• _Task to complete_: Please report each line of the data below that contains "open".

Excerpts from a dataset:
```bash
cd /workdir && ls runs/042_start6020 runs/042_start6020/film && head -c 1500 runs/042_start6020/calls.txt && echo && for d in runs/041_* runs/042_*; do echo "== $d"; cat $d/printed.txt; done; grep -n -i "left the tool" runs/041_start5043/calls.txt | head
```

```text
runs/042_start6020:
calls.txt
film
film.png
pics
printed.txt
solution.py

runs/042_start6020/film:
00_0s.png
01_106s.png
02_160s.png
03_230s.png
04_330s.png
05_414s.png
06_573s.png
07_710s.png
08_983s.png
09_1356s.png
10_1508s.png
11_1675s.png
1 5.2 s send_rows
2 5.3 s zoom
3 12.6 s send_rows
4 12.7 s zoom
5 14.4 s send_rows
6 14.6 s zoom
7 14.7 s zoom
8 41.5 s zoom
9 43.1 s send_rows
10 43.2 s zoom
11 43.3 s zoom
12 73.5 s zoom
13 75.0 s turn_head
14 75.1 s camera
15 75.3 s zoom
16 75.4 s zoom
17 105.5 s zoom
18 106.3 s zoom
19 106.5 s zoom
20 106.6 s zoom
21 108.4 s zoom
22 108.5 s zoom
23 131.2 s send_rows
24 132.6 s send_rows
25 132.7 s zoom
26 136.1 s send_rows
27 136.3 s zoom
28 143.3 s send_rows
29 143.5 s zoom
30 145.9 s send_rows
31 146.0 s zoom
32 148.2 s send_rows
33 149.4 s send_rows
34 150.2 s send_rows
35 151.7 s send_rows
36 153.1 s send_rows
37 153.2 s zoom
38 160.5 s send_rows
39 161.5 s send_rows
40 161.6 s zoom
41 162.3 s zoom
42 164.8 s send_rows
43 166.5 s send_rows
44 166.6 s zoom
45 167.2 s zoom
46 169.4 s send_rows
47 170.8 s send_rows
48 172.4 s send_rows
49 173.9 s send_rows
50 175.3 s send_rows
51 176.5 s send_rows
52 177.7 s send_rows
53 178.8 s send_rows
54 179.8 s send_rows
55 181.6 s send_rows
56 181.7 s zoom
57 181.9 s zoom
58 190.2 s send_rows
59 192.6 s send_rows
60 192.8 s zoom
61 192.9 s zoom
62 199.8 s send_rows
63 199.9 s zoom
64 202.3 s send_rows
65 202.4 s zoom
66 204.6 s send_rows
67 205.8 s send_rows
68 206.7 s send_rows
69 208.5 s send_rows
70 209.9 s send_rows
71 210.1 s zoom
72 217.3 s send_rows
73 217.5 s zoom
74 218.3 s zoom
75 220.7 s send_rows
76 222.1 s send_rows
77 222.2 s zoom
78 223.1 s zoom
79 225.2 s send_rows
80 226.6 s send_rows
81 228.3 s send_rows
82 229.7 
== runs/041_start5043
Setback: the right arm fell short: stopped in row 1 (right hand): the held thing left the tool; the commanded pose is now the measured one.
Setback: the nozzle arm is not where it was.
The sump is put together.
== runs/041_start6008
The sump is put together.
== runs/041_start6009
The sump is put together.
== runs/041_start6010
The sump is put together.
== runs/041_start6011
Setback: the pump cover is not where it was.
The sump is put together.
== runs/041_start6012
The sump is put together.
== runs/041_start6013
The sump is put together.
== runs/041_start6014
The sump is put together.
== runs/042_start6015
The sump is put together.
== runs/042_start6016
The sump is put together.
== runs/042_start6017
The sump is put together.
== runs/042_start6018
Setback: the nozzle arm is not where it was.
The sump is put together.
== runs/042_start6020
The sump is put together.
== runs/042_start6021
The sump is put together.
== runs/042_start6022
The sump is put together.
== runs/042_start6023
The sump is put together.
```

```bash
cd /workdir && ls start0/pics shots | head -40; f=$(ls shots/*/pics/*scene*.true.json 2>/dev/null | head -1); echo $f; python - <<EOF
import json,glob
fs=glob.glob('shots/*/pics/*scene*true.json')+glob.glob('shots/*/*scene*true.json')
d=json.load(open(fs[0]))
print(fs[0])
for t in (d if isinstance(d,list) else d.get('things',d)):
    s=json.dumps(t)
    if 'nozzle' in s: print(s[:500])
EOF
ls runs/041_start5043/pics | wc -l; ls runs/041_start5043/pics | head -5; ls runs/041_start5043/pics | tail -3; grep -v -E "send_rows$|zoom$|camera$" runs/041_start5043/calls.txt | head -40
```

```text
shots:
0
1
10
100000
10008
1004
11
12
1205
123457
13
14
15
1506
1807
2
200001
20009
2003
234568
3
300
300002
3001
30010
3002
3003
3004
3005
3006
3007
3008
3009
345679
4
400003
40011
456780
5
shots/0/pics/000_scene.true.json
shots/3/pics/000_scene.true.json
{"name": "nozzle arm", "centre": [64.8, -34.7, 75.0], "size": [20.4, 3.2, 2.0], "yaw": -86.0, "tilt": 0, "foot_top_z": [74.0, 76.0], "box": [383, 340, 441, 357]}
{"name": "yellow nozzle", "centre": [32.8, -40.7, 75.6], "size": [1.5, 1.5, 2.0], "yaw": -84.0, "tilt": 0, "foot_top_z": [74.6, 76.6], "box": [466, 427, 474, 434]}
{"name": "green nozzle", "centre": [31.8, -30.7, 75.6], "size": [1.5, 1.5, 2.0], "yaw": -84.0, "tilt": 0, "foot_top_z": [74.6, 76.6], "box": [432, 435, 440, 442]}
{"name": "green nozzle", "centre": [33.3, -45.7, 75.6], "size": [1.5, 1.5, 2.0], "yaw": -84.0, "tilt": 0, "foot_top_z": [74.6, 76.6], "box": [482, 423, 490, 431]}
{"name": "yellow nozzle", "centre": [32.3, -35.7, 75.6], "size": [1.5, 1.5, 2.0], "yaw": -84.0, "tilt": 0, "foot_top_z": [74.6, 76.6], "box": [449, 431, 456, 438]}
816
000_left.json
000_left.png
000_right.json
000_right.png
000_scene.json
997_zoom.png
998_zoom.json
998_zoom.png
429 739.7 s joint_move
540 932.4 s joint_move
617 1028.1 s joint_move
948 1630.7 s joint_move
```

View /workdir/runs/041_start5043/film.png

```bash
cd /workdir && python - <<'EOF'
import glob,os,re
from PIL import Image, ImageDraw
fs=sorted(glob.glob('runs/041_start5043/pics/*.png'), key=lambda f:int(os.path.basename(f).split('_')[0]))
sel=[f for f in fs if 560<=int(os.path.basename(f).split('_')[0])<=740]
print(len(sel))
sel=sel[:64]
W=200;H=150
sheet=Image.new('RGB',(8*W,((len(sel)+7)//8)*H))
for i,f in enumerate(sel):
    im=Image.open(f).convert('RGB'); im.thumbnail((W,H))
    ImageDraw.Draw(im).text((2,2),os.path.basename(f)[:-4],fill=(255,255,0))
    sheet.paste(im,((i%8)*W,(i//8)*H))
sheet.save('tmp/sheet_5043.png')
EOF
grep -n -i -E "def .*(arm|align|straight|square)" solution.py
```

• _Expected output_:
d=json.load(open(fs[0]))
    im=Image.open(f).convert('RGB'); im.thumbnail((W,H))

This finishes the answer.